Two days before the flight, I got some stomachache. I was visiting the toilet every hour and was feeling like shit (pun intended). It was so bad that I considered not going. In the end, my suicide genes prevailed, and I went. During the beginning of the trip, I was significantly lazier than I would be otherwise.

It was slightly after twelve when, equipped with dry bread and rolls of toilet paper, I arrived at the Ostrava's airport. I met with my friends, and we spent these obligatory 90 minutes cheerfully planning and making fun of my diarrhea.

We expected a message to start boarding, but something different appeared: The delay, 60 minutes. I was delighted, during that time, I can visit more toilets, Kuba and Filip were Ok with that too. We needed to wait a lot in Milan-Bergamo anyway. Sunny Italy is better, but the airport is the airport (and they have comfortable carpets in Ostrava, we tested them in various positions).

Then the delay increased. And then again.

The atmosphere heated, up to shouting matches. I did not give a shit because I was mostly sitting on the toilet.

The delay was increasing. It was so bad that Ryanair gave us coupons for food, to not die from hunger at the airport.

Then the night came. I started to feel a little better (thanks to Finding Dory playing in the children's corner, captivating). Others become apathetic. We wanted to move. We just tied a knot on my jacket and used it as a ball. Then we found some papers and made paper planes. We did some competitions and briefly convinced a random person to join us.

For that, we were honored by the general manager of the airport as the most enthusiastic group. Maybe he did not meant it. We invited him, and he did not want to play with us.

Then some mechanic (or pilot) came from London on a private plane, did his magic, and we could fly. The company was fair. They even told us how to claim money for the delay. In the end, we got the compensation. It was enough money to pay for the whole trip, food and everything.

Finally, with a delay, we were landing in the night Bergamo.

Night Bergamo

We had almost the whole night to explore Bergamo, because they kicked us out of the airport. It is closed during the night. We also met two girls that were in a similar situation as we were. They needed to wait too. So they joined us.

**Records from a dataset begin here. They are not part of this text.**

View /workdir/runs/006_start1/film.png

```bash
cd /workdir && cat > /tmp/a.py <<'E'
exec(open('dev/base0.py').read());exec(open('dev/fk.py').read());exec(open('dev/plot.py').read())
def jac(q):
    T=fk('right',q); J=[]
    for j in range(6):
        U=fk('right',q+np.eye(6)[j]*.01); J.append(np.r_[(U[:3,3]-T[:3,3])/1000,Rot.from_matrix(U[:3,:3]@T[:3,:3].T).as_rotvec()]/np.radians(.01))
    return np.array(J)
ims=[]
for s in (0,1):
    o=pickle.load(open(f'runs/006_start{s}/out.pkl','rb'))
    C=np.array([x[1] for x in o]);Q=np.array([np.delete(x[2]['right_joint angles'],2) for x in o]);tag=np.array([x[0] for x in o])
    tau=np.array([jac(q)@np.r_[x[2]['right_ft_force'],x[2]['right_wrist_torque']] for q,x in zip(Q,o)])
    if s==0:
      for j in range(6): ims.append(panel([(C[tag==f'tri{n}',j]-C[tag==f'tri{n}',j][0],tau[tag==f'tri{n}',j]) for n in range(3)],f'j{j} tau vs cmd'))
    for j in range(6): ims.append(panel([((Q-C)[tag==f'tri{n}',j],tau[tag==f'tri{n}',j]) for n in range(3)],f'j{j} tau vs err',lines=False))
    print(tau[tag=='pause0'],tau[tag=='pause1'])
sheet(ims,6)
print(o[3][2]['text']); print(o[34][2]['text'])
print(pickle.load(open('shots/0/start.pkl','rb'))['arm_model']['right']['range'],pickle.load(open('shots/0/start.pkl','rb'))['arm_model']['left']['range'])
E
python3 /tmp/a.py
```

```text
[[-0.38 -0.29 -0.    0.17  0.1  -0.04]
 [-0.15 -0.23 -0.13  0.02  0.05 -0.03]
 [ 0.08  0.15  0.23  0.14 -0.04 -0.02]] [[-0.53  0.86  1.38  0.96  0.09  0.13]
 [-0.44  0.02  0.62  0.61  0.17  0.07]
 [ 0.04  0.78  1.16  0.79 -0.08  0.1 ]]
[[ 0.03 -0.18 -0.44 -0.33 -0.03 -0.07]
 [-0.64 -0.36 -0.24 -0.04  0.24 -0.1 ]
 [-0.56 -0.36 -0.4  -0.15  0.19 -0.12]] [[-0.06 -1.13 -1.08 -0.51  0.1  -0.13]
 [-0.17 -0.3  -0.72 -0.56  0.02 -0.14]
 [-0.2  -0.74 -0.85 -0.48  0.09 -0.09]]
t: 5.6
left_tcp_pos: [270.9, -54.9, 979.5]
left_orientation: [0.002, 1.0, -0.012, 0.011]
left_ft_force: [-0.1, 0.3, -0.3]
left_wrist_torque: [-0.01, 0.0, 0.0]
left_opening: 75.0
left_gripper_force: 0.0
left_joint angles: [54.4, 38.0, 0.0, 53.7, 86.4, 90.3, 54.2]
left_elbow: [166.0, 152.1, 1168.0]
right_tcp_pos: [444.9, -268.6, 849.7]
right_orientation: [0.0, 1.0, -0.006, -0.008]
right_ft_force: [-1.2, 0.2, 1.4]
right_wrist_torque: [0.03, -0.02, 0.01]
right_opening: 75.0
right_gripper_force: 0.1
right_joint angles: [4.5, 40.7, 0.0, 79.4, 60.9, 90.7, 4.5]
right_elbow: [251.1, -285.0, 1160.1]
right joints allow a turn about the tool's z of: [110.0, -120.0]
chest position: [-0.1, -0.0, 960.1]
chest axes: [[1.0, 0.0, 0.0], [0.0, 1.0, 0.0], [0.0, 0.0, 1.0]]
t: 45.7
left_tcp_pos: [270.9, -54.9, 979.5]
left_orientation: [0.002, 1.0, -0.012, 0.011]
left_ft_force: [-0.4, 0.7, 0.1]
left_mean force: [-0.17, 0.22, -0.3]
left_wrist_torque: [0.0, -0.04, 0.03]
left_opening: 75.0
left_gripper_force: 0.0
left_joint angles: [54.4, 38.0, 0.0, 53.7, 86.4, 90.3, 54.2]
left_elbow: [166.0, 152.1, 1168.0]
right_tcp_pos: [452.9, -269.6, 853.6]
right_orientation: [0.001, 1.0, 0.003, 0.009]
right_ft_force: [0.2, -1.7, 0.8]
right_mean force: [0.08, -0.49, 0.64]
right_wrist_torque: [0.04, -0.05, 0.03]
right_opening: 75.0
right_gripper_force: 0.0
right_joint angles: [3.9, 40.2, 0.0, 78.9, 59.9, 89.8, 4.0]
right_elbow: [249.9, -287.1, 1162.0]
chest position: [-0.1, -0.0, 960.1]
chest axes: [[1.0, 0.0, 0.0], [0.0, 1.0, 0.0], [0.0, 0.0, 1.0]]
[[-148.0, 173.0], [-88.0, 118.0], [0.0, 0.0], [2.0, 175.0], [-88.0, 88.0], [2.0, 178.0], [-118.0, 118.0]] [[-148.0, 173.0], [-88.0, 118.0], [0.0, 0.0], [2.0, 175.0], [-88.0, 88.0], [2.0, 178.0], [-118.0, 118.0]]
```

Bergamo is a beautiful medieval city. We walked around and finally found some restaurant garden where we slept for a few hours before going back.

Sofia

Public transport connects the airport to the center of the city. You pay for the metro, and you are there in no time. We had time, and we wanted to continue by train. Close to the airport, there is a high concentration of rails (on the map). So we thought we get there in a few minutes and hop on a train.

We turned like three corners, and culture shock hit us. There was a street, not asphalt, just mud and puddles and around running goose and wild children. I ducked my head and speeded up. Filip was more outgoing, but then when I was far, he realized that we are not returning for him if these children take him to play with them. He got faster too.

Finally, we were close to the highest concentration of train rails in Sofia. It was a glorious big station. About 20 years ago. Now, most of them are overgrown by grass.

So, we bought our food in Billa, the best thing we found was a coconut fat (more calories than butter and handy case). Afterward, we went by bus to the train station. (I am still thinking about it. I do not suppose that buses in Sofia are free, but when we asked a driver for the ticket, he just waved us inside. From then on, I wonder if I broke the law or not.)

Then we waited for a few hours for a train that would bring us closer to the mountains.

The train was nice, but there was a summer storm, some water got to the train. It stirred everything already dry on the floor. So we were going to the mountains in the horrible stench of piss.
It was unbearable. I decided to walk around to find more pleasant seats. I found out that other places do not smell...


like piss.

Night Bergamo
Night street in Bergamo.
Coconut fat
Delicious coconut fat, the best thing we bought.
Almost train station
The train station on the map, almost.